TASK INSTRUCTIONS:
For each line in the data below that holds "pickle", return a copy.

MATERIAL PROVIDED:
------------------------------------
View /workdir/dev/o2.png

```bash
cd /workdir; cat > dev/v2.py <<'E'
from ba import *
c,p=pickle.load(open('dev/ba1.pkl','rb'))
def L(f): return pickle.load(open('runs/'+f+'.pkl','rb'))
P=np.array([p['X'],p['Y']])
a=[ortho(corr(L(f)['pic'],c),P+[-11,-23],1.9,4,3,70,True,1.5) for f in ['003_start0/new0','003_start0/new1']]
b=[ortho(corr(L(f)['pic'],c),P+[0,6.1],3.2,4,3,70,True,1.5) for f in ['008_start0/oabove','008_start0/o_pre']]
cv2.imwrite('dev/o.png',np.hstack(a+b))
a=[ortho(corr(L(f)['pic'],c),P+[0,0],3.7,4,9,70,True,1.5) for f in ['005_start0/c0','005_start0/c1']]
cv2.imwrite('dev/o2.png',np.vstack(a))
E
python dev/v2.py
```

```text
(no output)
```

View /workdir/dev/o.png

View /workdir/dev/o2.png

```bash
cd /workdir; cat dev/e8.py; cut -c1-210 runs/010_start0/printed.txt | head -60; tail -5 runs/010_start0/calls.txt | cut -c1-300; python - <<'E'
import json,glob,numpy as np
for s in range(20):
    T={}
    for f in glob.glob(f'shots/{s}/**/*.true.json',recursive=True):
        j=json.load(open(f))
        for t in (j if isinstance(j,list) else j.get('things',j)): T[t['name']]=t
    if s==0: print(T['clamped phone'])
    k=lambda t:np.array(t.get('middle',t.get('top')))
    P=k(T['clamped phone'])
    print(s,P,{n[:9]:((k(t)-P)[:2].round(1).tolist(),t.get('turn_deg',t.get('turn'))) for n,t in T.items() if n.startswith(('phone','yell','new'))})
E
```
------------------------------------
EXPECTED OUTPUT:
c,p=pickle.load(open('dev/ba1.pkl','rb'))
def L(f): return pickle.load(open('runs/'+f+'.pkl','rb'))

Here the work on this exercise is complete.